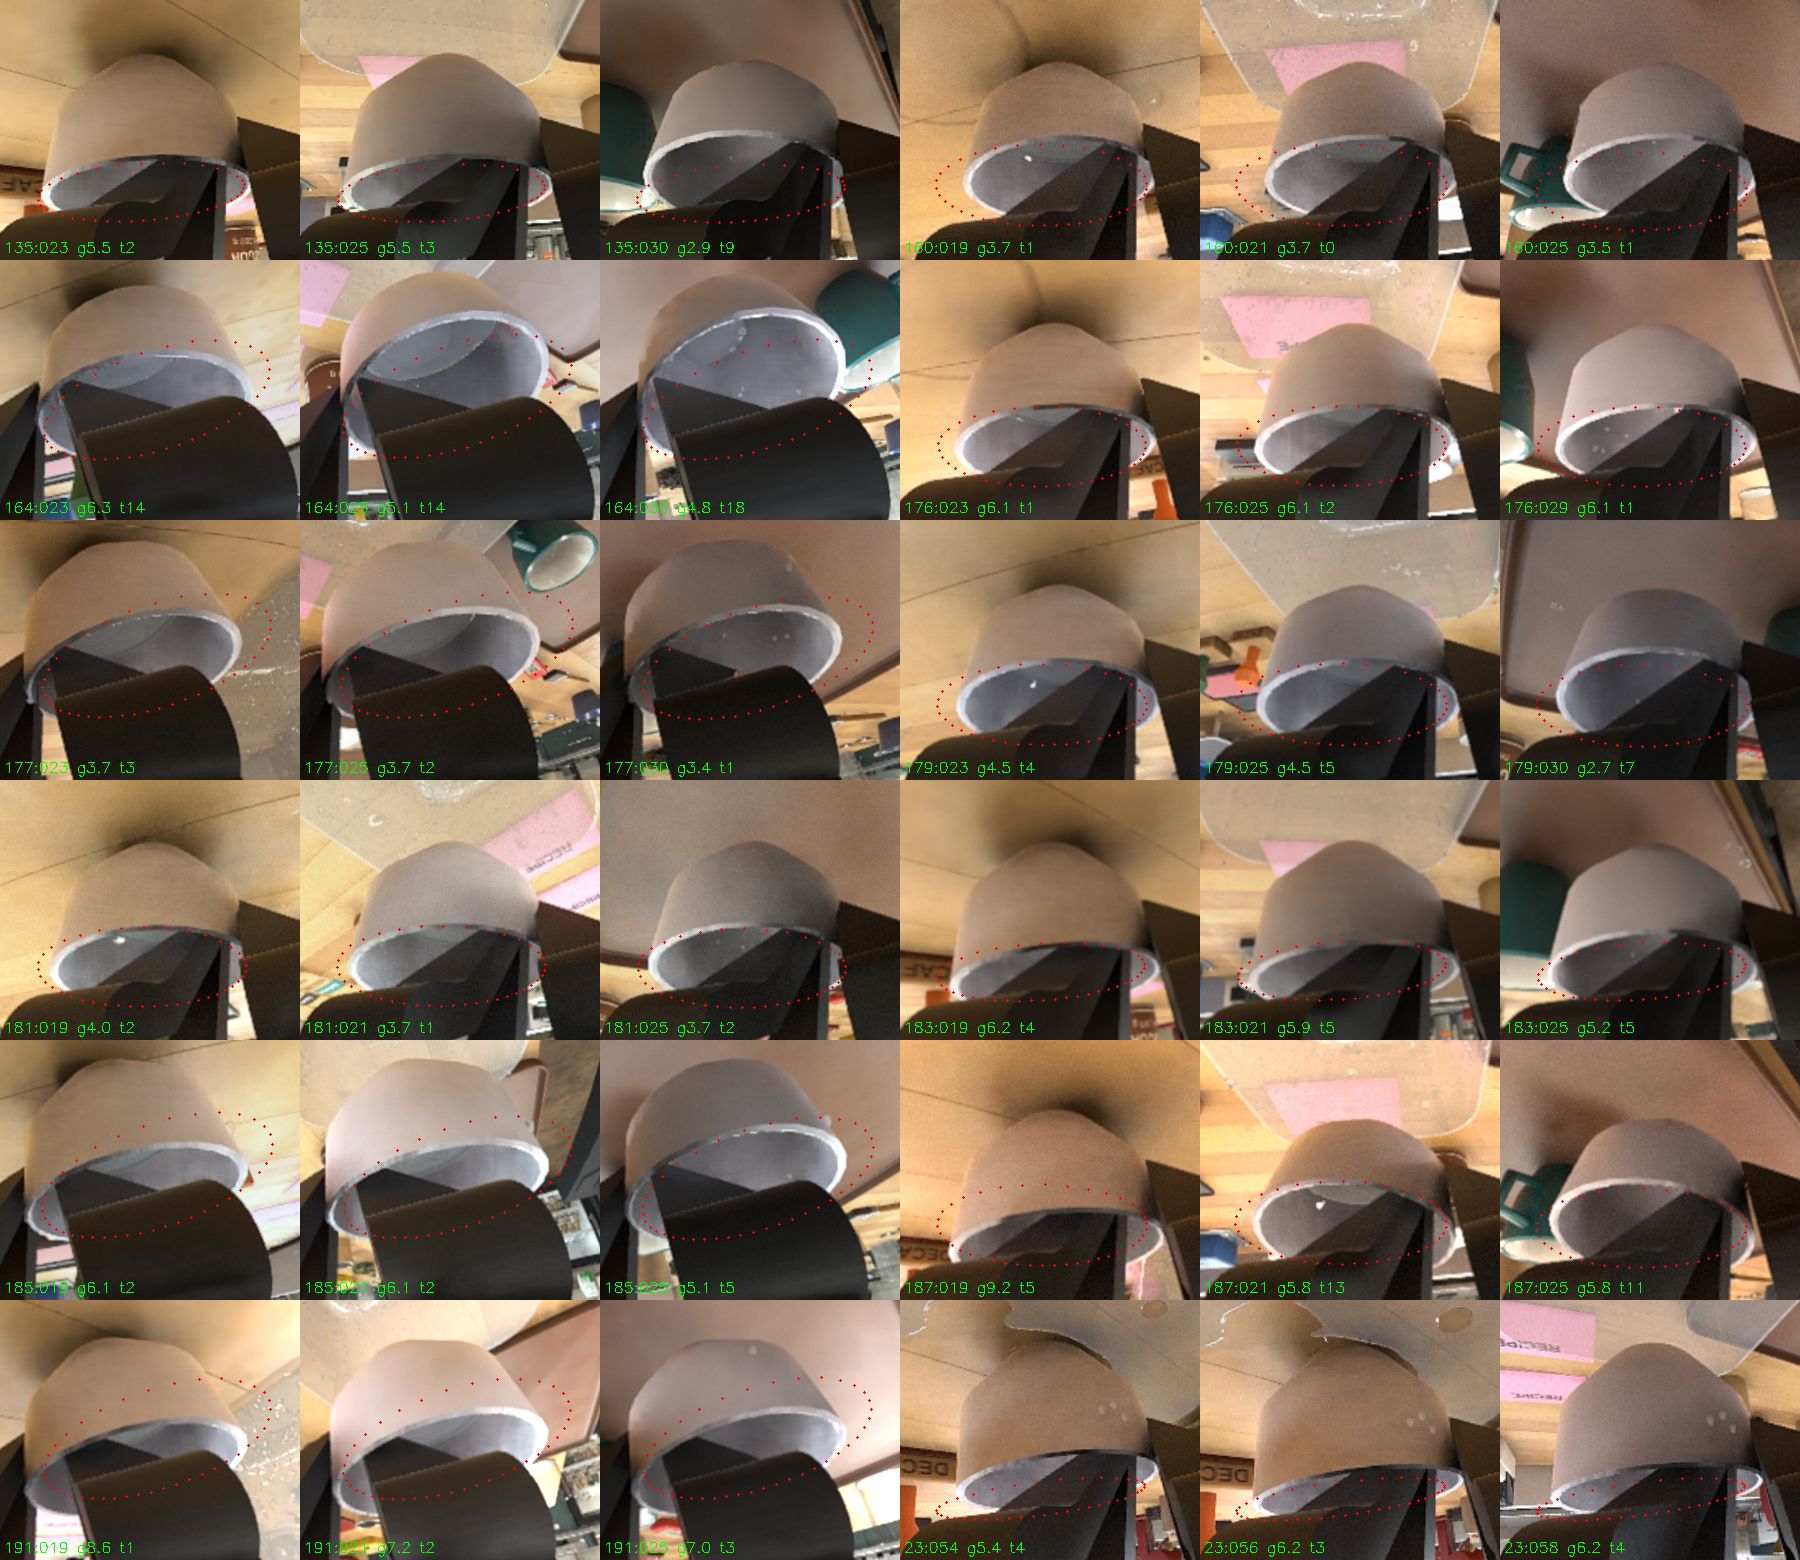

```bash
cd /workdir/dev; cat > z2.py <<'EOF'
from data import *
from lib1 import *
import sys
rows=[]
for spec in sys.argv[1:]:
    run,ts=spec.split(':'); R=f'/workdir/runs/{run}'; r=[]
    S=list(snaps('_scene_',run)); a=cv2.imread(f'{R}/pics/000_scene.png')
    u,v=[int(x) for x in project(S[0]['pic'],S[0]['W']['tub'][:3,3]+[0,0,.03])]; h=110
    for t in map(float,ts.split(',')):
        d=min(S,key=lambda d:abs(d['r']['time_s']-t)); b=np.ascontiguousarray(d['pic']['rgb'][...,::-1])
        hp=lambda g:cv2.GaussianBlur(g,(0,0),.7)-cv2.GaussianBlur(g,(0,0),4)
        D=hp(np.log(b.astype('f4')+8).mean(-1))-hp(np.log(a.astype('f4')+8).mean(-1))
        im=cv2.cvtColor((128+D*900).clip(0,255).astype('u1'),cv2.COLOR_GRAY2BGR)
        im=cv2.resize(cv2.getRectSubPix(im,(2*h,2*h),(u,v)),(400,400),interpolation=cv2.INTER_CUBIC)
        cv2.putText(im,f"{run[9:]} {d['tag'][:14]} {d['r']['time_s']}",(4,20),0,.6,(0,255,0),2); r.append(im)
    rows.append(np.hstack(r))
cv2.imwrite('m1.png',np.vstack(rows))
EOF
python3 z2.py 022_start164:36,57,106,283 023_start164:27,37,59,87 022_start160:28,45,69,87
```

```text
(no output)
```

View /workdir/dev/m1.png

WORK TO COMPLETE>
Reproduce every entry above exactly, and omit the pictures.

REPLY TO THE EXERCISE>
```bash
cd /workdir/dev; cat > z2.py <<'EOF'
from data import *
from lib1 import *
import sys
rows=[]
for spec in sys.argv[1:]:
    run,ts=spec.split(':'); R=f'/workdir/runs/{run}'; r=[]
    S=list(snaps('_scene_',run)); a=cv2.imread(f'{R}/pics/000_scene.png')
    u,v=[int(x) for x in project(S[0]['pic'],S[0]['W']['tub'][:3,3]+[0,0,.03])]; h=110
    for t in map(float,ts.split(',')):
        d=min(S,key=lambda d:abs(d['r']['time_s']-t)); b=np.ascontiguousarray(d['pic']['rgb'][...,::-1])
        hp=lambda g:cv2.GaussianBlur(g,(0,0),.7)-cv2.GaussianBlur(g,(0,0),4)
        D=hp(np.log(b.astype('f4')+8).mean(-1))-hp(np.log(a.astype('f4')+8).mean(-1))
        im=cv2.cvtColor((128+D*900).clip(0,255).astype('u1'),cv2.COLOR_GRAY2BGR)
        im=cv2.resize(cv2.getRectSubPix(im,(2*h,2*h),(u,v)),(400,400),interpolation=cv2.INTER_CUBIC)
        cv2.putText(im,f"{run[9:]} {d['tag'][:14]} {d['r']['time_s']}",(4,20),0,.6,(0,255,0),2); r.append(im)
    rows.append(np.hstack(r))
cv2.imwrite('m1.png',np.vstack(rows))
EOF
python3 z2.py 022_start164:36,57,106,283 023_start164:27,37,59,87 022_start160:28,45,69,87
```

```text
(no output)
```

View /workdir/dev/m1.png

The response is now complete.